Protecting Your Bucket for Funding Future Growth
As health care enters the 2020s with far fewer big revenue opportunities and the lack of payment for treating medical events considered to be preventable such as infections and other complications of care, its providers are now faced with a very big question about how they are going to build their profitability going forward if they cannot effectively manage the three financial buckets that determine business health. It is a question that now raises the bar on how well they manage their buckets for funding future growth, surviving the present and fixing the past with a clear understand that it is how many wasteful costs leaders tolerate in their buckets for fixing the past and surviving the present that ultimately determines what ends up staying in their buckets for funding future growth.

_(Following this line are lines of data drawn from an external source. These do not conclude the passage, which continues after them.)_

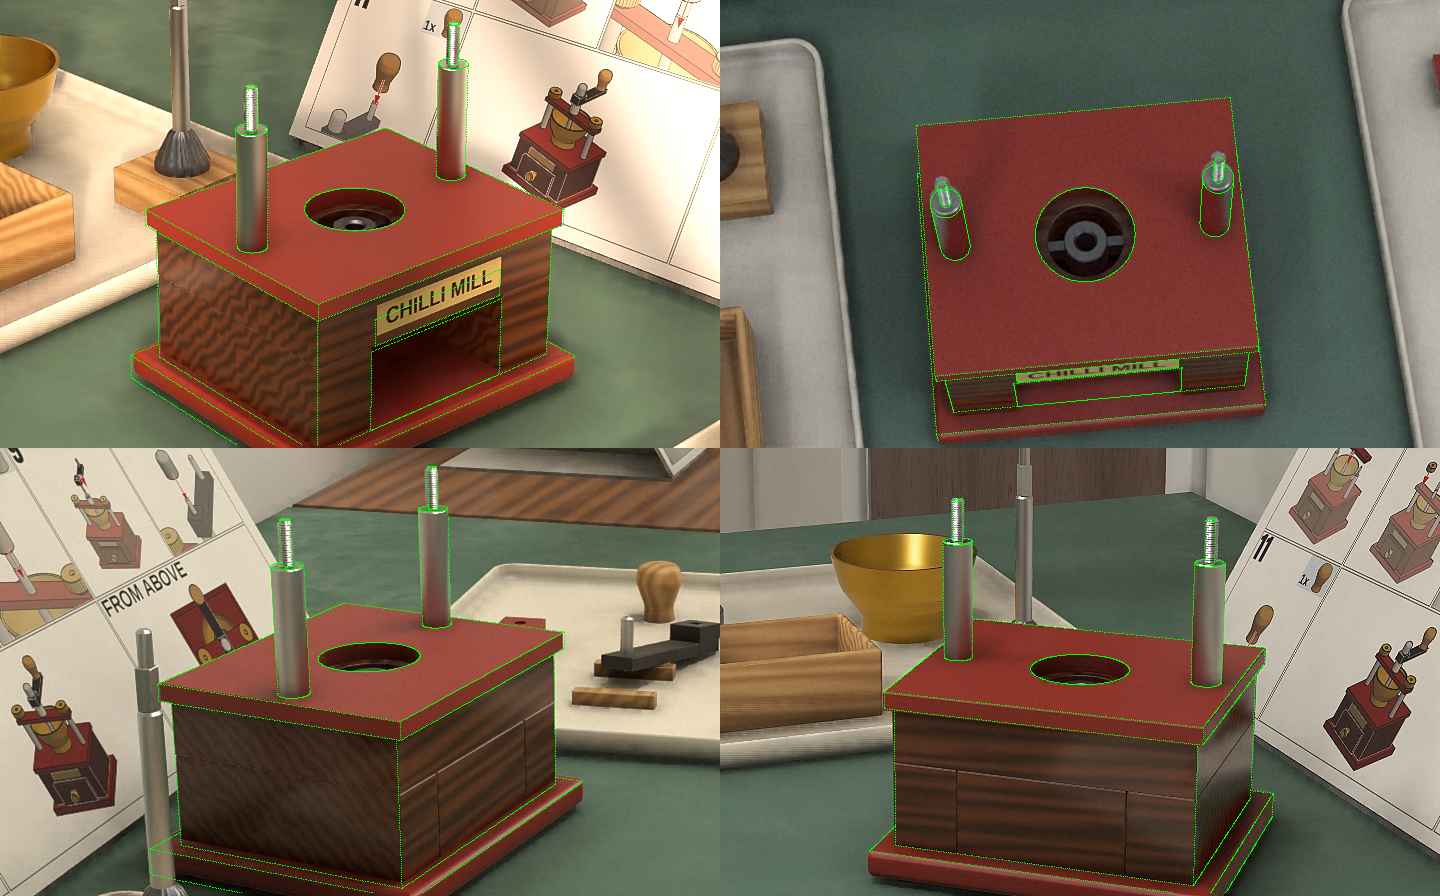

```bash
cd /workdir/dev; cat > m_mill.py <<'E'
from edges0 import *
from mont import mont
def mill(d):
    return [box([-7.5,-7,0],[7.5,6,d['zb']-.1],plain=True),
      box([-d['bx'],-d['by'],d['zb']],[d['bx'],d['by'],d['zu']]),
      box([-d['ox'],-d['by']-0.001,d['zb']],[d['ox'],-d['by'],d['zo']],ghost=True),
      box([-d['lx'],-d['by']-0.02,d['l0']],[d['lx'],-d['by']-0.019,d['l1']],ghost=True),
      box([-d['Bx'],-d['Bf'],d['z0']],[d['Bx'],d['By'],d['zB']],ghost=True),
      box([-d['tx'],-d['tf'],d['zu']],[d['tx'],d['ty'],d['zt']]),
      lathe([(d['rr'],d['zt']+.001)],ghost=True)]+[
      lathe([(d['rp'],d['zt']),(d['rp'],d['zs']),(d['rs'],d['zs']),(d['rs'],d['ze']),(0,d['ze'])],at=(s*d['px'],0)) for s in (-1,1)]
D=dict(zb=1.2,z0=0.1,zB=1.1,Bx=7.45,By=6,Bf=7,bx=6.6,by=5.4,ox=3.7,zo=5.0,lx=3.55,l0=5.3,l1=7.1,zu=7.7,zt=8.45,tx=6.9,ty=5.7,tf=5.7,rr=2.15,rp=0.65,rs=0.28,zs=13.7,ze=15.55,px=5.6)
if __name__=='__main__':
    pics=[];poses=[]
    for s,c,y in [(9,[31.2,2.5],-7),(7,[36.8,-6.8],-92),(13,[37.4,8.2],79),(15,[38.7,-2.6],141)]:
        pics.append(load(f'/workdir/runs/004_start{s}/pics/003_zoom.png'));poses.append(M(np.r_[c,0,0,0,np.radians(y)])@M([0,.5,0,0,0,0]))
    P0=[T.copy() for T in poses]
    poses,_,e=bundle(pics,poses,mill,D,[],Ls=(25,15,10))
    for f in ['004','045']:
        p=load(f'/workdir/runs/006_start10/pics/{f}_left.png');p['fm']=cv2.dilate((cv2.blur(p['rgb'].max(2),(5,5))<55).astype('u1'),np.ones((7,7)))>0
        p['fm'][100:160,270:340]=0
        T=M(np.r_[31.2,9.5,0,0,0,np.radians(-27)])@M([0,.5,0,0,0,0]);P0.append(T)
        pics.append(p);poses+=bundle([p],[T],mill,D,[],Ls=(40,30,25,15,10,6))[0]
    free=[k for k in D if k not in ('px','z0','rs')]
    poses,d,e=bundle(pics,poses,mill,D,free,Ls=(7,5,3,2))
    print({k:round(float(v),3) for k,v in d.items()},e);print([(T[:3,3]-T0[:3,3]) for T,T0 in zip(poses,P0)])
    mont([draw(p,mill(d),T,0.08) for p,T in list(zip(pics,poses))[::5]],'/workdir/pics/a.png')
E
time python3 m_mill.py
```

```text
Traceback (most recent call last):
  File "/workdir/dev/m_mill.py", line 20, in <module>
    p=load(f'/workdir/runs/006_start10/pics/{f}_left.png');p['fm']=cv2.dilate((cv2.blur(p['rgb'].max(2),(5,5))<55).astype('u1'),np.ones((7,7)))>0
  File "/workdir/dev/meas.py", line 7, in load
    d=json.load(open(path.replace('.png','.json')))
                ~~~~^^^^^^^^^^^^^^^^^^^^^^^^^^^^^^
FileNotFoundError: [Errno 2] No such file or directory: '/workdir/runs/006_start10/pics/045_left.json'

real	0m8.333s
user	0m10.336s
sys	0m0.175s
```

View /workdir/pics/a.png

That means that the size of one’s operating margin is a product of how well a leader designs and operates the environment her or she is in charge of to manage to the “1” in the 1:10:100 Rule so to control for preventable costs in the bucket for fixing the past and does it in ways that are business smart enough to control for and reduce how much he or she ends up spending in the bucket for surviving the present.
SQSS was designed by a past hospital CEO having forty years of experience in the fields of healthcare quality and risk management with the goal of helping providers getting control of how they distribute their money and manpower across their three buckets in an environment where who survives and who does not is increasingly dependent on how leaders manage the basics of business health. While it has historically been easy for health care to treat wasteful costs in the buckets for fixing the past and surviving the present as necessary evils of some regulatory requirement, the day has arrived where they have to start differentiating between costs that are truly necessary and those that are a wasteful product of an age old game of tit-for-tat. It is like the hospital that bought a very expensive piece of new technology with the goal of using it to make the kind of big money that would allow it to buy more technology. After it got done spending big in both its buckets for fixing the past and surviving the present because of how poorly it managed all the variables that came with implementation and basic operations, its promising purchase turned into one more expense that pushed it along on its journey of decline. Not understanding that if it wanted to achieve the gain it was hoping for it had to get as much right the first time in the most business smart ways as possible, this hospital, like so many providers today, lost out because it was still practicing a kind of little quality that ignored how much money and manpower keeps getting allocated out of the bucket for funding future growth to wastefully pay for a number of preventable expenses in the buckets for fixing the past and surviving the present.